Я, как повелось в эти дни, выставил часового, оставшимся двум велел укладываться спать, предупредив прежде, в какой последовательности они будут часового сменять, а сам отошел с Керимом на десяток шагов. Спросил, не мешкая:
— Откуда это все?
Он чуть помолчал, словно раздумывал, потом все же сказал:
— Как бы вам объяснить, товарищ комод… Понимаете, есть калитки, которые ведут в другие места… оказалось, и тут калитку найти можно…
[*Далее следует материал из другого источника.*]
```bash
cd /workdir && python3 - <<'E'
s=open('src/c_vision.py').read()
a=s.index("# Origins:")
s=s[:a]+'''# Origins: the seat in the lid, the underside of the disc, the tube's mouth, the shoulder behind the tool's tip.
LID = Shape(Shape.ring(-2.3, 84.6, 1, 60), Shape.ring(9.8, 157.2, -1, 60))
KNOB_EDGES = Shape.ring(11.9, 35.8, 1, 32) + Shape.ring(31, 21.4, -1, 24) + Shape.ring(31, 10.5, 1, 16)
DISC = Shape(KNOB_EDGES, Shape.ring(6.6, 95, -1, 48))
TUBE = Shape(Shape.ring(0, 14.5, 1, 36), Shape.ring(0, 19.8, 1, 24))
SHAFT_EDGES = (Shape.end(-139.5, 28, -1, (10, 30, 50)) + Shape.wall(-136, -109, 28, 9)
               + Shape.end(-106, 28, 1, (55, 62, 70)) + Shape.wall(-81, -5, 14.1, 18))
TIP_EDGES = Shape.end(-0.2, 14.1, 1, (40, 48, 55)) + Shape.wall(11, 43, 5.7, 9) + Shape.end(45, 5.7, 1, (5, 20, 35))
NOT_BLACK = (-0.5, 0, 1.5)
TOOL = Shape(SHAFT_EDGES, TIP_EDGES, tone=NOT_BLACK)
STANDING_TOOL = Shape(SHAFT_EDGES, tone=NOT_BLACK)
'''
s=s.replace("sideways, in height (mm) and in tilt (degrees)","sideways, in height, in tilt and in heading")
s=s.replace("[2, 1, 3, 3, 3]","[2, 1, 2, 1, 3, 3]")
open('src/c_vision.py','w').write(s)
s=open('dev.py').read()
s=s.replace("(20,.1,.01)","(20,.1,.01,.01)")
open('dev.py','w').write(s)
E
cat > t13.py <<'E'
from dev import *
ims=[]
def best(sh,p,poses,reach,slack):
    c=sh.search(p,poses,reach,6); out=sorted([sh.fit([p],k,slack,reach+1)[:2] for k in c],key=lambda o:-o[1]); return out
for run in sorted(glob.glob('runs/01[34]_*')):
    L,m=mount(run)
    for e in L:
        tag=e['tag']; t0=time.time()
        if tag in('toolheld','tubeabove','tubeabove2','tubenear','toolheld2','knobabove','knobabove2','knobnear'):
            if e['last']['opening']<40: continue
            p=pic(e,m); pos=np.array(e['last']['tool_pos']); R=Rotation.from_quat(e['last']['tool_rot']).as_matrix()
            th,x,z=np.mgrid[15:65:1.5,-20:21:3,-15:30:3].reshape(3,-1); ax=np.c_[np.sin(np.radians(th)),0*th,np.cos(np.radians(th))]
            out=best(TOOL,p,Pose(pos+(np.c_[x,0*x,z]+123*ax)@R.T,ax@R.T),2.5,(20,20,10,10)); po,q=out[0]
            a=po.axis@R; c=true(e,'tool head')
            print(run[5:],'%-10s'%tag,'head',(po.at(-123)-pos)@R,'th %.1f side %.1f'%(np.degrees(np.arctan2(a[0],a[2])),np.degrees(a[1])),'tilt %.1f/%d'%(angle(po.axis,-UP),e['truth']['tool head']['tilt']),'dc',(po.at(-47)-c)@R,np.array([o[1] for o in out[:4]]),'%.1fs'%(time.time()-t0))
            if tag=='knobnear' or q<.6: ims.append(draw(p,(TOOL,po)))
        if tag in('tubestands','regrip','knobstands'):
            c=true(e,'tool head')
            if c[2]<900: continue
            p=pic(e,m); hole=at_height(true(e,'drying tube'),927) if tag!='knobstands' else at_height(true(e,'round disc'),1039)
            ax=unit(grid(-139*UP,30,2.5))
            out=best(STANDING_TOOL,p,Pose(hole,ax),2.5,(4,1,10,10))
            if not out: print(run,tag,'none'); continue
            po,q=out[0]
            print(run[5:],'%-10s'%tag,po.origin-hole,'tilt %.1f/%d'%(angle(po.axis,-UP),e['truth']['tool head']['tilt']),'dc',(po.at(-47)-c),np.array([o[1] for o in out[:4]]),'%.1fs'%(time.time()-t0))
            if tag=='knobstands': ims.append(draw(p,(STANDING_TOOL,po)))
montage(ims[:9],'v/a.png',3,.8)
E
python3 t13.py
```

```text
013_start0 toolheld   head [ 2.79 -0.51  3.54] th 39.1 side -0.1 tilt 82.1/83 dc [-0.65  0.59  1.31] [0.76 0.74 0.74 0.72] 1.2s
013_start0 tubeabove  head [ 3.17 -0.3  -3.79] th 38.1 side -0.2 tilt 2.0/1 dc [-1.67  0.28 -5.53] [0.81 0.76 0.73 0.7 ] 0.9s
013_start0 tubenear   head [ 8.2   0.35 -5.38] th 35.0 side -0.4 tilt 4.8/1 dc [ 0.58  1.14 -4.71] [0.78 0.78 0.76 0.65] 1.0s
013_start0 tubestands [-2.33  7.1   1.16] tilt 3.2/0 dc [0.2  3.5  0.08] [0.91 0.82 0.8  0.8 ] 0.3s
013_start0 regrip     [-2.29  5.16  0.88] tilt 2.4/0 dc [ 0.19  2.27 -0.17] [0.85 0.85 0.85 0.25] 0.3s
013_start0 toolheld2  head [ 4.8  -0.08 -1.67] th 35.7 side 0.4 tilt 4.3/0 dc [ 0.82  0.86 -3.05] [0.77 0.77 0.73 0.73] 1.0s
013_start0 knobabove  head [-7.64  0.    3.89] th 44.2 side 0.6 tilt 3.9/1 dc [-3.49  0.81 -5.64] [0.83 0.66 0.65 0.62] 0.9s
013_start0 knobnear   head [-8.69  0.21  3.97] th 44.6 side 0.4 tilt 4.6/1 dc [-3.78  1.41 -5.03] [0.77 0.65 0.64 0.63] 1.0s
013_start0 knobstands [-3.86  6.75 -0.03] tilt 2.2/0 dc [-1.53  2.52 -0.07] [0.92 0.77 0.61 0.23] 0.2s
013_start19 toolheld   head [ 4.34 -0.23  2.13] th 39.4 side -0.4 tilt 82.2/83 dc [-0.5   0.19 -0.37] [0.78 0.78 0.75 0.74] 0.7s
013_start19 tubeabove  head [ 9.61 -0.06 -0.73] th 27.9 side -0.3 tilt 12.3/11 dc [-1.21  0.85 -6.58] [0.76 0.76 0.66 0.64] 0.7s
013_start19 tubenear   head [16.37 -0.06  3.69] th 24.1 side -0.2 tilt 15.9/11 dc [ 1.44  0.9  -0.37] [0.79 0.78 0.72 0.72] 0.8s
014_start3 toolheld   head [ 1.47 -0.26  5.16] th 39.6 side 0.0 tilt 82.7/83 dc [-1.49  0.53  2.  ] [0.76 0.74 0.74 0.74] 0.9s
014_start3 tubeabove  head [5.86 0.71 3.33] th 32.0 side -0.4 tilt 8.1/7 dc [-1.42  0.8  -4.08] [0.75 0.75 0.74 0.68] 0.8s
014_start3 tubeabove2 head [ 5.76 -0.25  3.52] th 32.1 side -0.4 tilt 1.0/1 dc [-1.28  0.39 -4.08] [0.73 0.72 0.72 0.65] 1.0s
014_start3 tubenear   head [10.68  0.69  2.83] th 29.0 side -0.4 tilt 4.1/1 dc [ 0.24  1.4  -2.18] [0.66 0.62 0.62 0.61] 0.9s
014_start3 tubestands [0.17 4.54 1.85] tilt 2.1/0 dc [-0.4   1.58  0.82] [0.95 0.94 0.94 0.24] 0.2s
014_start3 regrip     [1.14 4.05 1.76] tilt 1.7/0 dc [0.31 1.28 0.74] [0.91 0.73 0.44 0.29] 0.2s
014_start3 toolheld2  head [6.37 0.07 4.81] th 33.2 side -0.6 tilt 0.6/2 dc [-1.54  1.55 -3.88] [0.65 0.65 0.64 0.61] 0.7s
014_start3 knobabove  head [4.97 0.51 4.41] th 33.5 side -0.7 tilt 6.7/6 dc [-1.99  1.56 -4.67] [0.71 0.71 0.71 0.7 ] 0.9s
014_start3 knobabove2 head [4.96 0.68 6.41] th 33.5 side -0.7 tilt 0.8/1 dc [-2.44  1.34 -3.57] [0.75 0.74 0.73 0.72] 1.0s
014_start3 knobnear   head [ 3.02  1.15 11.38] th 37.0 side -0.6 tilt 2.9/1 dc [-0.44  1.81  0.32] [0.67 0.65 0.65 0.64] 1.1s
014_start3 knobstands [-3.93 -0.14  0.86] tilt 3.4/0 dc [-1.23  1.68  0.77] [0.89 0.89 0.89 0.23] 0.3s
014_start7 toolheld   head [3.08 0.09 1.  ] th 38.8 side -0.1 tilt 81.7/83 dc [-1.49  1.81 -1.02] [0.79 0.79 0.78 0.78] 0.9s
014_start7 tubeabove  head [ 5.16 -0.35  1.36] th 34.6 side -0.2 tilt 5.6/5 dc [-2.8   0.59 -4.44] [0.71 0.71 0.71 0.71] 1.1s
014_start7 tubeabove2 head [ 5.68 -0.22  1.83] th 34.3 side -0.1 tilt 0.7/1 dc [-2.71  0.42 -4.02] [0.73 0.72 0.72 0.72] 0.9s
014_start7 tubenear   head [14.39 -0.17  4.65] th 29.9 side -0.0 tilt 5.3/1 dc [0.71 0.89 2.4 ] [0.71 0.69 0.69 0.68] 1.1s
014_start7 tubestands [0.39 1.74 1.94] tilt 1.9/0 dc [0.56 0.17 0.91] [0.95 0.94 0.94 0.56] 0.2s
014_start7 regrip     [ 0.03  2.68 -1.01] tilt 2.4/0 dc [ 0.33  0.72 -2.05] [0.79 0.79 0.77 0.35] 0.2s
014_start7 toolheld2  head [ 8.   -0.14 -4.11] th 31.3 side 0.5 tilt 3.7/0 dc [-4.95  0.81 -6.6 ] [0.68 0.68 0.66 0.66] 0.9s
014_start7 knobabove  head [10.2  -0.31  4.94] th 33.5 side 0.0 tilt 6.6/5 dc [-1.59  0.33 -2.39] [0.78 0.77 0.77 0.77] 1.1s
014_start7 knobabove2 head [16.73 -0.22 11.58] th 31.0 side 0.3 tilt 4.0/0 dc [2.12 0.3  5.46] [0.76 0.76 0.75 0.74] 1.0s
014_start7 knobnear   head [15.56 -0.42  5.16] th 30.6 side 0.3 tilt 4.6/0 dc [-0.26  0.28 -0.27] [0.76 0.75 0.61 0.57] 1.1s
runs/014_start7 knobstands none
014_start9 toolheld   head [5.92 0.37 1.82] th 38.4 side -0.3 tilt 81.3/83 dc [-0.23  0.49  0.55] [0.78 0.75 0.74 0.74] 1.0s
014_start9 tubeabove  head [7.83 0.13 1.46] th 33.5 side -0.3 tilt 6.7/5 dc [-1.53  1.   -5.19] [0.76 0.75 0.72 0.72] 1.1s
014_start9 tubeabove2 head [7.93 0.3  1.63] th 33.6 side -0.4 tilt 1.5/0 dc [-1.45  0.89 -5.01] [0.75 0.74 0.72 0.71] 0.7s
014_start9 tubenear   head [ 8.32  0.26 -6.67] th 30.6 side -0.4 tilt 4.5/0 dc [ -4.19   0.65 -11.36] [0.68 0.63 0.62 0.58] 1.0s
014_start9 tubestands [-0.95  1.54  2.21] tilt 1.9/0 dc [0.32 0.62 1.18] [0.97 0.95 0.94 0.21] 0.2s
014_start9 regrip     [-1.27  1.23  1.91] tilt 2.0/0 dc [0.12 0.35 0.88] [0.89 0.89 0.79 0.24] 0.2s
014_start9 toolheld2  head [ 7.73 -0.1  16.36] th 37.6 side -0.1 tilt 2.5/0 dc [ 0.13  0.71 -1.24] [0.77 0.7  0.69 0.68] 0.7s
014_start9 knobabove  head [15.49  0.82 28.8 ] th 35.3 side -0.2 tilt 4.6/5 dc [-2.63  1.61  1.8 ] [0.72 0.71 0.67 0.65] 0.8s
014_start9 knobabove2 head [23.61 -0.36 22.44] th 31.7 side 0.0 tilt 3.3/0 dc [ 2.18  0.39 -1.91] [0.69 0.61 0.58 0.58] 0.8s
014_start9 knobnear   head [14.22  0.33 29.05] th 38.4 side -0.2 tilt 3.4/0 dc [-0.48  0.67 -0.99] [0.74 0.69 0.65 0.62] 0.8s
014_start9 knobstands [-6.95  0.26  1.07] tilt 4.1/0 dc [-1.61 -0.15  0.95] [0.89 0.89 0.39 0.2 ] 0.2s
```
— Какие такие «другие места»? — удивился я.
Он пожал плечами:
— Другие, и все тут. Не наши, пожалуй что, точнее не объяснить: у нас их по-другому и не называли, а сам я название подыскать не берусь, образования маловато…
— И что же, — сказал я. — У вас каждый вот так может?
Он откровенно улыбнулся:
— Да нет, далеко не каждый. В нашей семье это умение с давних пор шло от прадеда к деду, от отца ко мне. Есть семьи, которые знают что-то другое. Но выспрашивать об этом не принято — не полагается лезть в чужие тайны. Люди посуевернее все это считают колдовством, только, по-моему, никакого колдовства тут нет. Умение, вот и все…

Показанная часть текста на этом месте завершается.